In my avid reading of other women's birth stories, I found that many of them recounted a moment during labor where they did not think they could do it anymore. But from each of those accounts, I also learned that they were all so close to pushing at the point where they felt that. I knew this could possibly happen to me, but it's so different being in that situation yourself. I DID get to the point, where I started to convince myself that it was too hard. That I wasn't strong enough. That I couldn't do it. I asked for demerol, but of course the nurse told me, “Oh honey, we’re WAY beyond that point”. I shouldn't have been surprised! Besides needing the help from Logan and my mom, I needed added strength from Heaven. I prayed to Heavenly Father that I could get through this part. I kept repeating in my head that this pain would not last forever, and it was almost over! I pictured this white light pouring down on me, bathing me in its warmth and love, helping me get through transition.
The pain in my back dissipated, and I felt like I needed to push. They checked me and I was complete! They got me ready to deliver. When the next contraction came, I started pushing. I was SO relieving in a way, to push through the contractions. It was a different kind of pain- and from the pictures, looks so much more intense- but I enjoyed it way more. I think it was almost like the contractions were happening TO me, and pushing felt like I was actually doing something and had more control in the matter. I pushed through three contractions, and she was out!! It was the most exhilarating feeling in the world. She was born at 12:47am (on Father's Day!!), not even 2 hours after we got to the hospital. 7lbs, 10oz and 21 3/4 inches long. They placed her on my chest and I just remember all the pain being replaced with joy and love.

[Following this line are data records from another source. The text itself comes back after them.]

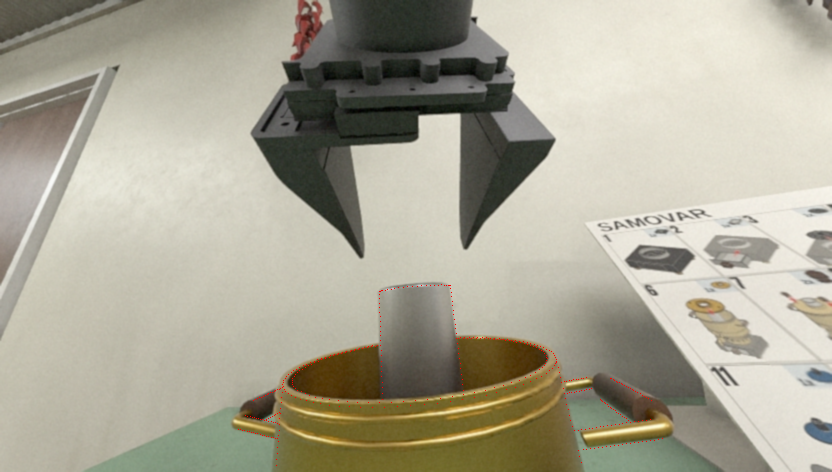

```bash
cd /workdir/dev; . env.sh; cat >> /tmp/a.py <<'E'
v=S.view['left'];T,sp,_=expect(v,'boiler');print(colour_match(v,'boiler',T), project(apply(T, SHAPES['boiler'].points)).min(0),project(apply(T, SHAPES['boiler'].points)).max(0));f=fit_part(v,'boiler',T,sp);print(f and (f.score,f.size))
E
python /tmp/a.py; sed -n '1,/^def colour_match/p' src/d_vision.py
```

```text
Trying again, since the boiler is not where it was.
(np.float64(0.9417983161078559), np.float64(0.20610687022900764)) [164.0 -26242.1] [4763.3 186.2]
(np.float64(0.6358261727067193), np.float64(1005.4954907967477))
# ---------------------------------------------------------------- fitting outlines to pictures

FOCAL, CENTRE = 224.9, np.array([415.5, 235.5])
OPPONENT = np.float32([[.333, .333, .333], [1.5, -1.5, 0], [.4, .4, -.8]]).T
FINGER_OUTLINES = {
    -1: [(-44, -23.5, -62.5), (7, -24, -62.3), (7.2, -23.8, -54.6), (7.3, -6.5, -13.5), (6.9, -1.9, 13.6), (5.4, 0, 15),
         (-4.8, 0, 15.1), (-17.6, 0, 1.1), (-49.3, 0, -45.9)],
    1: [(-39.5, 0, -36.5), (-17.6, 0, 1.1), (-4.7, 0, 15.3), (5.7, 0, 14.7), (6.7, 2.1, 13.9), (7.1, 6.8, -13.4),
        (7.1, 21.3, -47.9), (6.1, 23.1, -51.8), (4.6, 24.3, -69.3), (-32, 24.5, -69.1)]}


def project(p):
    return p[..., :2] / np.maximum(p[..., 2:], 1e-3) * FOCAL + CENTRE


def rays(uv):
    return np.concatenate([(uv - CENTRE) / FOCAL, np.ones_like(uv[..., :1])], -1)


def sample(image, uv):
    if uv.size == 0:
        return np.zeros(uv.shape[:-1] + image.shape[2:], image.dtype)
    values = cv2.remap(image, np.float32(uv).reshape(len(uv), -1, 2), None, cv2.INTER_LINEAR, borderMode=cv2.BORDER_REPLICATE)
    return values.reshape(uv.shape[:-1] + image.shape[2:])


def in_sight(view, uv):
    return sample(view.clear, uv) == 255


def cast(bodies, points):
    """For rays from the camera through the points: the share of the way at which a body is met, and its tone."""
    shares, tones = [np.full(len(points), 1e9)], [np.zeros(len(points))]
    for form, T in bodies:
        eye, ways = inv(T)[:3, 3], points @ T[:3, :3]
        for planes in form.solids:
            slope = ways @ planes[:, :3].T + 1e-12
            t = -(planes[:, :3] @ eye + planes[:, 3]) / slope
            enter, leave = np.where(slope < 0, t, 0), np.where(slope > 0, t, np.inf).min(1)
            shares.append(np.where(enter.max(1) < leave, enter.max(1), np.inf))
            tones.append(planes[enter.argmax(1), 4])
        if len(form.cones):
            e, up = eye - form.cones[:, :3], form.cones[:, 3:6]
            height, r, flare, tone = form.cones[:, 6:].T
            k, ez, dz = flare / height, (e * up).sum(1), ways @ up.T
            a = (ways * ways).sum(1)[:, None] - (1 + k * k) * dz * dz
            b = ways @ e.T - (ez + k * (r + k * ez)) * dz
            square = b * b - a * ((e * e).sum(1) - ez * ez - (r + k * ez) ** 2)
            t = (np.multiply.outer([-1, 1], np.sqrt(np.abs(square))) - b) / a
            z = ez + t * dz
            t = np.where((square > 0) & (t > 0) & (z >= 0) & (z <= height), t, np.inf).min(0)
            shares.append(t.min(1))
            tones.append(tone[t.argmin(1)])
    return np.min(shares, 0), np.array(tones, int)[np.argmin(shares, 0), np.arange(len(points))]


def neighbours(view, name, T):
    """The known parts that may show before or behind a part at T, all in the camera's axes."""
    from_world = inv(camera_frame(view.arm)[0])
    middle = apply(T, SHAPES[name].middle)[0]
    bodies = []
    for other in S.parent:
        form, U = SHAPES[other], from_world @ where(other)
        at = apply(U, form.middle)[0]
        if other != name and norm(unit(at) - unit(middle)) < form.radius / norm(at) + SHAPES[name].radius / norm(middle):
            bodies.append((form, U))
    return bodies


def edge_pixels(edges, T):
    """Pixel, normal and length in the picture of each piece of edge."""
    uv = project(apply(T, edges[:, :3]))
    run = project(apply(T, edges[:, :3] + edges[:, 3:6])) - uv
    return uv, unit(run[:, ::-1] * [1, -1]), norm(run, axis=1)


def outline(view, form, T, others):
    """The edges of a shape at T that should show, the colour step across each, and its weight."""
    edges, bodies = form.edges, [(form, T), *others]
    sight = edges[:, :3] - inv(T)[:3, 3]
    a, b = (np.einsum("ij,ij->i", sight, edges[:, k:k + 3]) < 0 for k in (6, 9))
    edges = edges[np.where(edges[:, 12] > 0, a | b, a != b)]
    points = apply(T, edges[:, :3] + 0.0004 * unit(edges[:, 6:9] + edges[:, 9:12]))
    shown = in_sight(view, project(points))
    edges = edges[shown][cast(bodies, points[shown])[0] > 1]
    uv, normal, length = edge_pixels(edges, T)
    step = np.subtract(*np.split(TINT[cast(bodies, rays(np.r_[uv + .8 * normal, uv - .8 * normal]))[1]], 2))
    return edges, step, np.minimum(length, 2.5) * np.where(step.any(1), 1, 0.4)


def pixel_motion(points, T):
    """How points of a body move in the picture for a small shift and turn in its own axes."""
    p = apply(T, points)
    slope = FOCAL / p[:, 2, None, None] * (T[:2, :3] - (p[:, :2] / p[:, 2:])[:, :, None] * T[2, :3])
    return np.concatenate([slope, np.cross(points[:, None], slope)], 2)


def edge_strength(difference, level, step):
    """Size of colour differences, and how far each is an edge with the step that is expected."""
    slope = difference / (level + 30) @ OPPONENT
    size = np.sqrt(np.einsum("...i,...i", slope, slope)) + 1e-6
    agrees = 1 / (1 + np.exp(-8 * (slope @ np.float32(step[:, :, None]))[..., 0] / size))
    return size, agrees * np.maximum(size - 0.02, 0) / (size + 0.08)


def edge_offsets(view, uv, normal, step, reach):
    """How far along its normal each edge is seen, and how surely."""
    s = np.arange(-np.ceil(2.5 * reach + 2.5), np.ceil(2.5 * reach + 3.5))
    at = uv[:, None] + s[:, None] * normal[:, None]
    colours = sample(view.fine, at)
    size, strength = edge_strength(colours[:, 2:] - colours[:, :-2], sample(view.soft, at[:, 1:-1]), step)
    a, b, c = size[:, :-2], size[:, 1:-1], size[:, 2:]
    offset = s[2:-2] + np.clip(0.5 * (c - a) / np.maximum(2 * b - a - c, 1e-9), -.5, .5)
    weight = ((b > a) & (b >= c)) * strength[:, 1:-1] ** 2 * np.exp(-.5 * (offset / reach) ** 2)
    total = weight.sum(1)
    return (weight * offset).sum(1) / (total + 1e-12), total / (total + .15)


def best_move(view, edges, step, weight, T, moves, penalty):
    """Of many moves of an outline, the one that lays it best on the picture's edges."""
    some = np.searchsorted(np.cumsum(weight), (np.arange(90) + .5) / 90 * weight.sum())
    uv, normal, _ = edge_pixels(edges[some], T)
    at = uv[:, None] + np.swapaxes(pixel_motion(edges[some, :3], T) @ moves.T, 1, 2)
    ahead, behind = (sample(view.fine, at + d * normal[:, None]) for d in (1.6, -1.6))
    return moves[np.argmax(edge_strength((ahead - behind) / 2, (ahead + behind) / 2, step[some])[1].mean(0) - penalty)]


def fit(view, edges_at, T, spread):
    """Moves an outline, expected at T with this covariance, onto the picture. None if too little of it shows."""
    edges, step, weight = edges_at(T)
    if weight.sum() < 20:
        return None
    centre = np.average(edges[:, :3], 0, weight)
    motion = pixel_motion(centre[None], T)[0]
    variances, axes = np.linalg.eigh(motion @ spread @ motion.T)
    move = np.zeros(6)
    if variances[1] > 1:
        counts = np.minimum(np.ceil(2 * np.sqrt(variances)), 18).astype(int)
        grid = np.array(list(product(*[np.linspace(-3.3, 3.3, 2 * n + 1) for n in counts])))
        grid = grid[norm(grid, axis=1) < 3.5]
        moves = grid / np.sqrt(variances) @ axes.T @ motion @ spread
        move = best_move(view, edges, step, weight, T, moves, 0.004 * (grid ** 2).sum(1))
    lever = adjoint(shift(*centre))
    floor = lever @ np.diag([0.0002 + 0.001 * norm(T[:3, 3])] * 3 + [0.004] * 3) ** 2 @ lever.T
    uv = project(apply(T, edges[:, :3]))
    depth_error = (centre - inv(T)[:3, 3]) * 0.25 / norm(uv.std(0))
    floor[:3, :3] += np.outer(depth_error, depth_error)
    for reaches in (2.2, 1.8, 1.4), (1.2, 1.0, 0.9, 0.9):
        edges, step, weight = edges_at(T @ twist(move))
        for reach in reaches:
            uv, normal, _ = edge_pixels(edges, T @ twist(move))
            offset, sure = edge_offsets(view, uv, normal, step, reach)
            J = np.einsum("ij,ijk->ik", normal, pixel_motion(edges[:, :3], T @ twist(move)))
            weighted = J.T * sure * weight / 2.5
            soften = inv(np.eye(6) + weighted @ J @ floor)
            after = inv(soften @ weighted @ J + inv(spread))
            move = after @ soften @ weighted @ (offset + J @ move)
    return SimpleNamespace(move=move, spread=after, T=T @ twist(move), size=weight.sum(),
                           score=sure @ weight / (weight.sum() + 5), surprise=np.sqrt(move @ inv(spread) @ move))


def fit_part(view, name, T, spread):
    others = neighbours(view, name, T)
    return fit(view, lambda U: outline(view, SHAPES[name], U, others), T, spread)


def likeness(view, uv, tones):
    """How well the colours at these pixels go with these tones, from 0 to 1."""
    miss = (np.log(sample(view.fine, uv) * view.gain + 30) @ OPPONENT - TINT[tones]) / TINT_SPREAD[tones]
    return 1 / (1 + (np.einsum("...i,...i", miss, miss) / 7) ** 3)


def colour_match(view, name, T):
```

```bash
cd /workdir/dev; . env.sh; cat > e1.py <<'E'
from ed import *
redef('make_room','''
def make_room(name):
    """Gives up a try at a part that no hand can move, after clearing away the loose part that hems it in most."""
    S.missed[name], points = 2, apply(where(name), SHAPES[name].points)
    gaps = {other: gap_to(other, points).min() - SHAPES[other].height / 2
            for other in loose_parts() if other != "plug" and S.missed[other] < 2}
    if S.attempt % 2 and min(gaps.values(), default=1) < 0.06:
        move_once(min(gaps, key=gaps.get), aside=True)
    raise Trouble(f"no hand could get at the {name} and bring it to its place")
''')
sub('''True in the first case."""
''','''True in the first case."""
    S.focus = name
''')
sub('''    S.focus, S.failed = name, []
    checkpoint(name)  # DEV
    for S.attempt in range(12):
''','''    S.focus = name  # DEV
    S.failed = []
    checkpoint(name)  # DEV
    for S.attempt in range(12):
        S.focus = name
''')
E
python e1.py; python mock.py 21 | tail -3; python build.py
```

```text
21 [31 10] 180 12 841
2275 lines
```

After things started to settle down and the doctor and nurses trickled out of the room, I glanced around at my sweet husband, mother, mother-in-law, and friend to see them looking utterly exhausted… But I wasn’t. I was experiencing the BIGGEST natural high of all time! I didn’t feel tired at all. Sleep? What? How? I can’t sleep after THAT! Logan says I kept saying, “I could do that again! I’m definitely doing that with the next one!” I really did feel so empowered, like I could conquer the world!
Not only that, I had a BEAUTIFUL, dark-haired baby girl in my arms! With Lexi it was all these new emotions that I didn’t know how to handle, and it overwhelmed me in that moment. But with Bryn I was looking forward to it, and it just seemed familiar. My heart grew, just like I knew it would.
To give birth in ANY way if life-changing, earth-shattering, momentous. Becoming a mother, whether for the first time or the fourteenth time, is powerful. For me, giving birth to Brynlee without medical interventions was an intensely spiritual, empowering, and defining moment in my life. It has brought me closer to Logan and my Savior, taught me so much about myself, and given me beautiful memories that will never leave me. And for that I will be eternally grateful.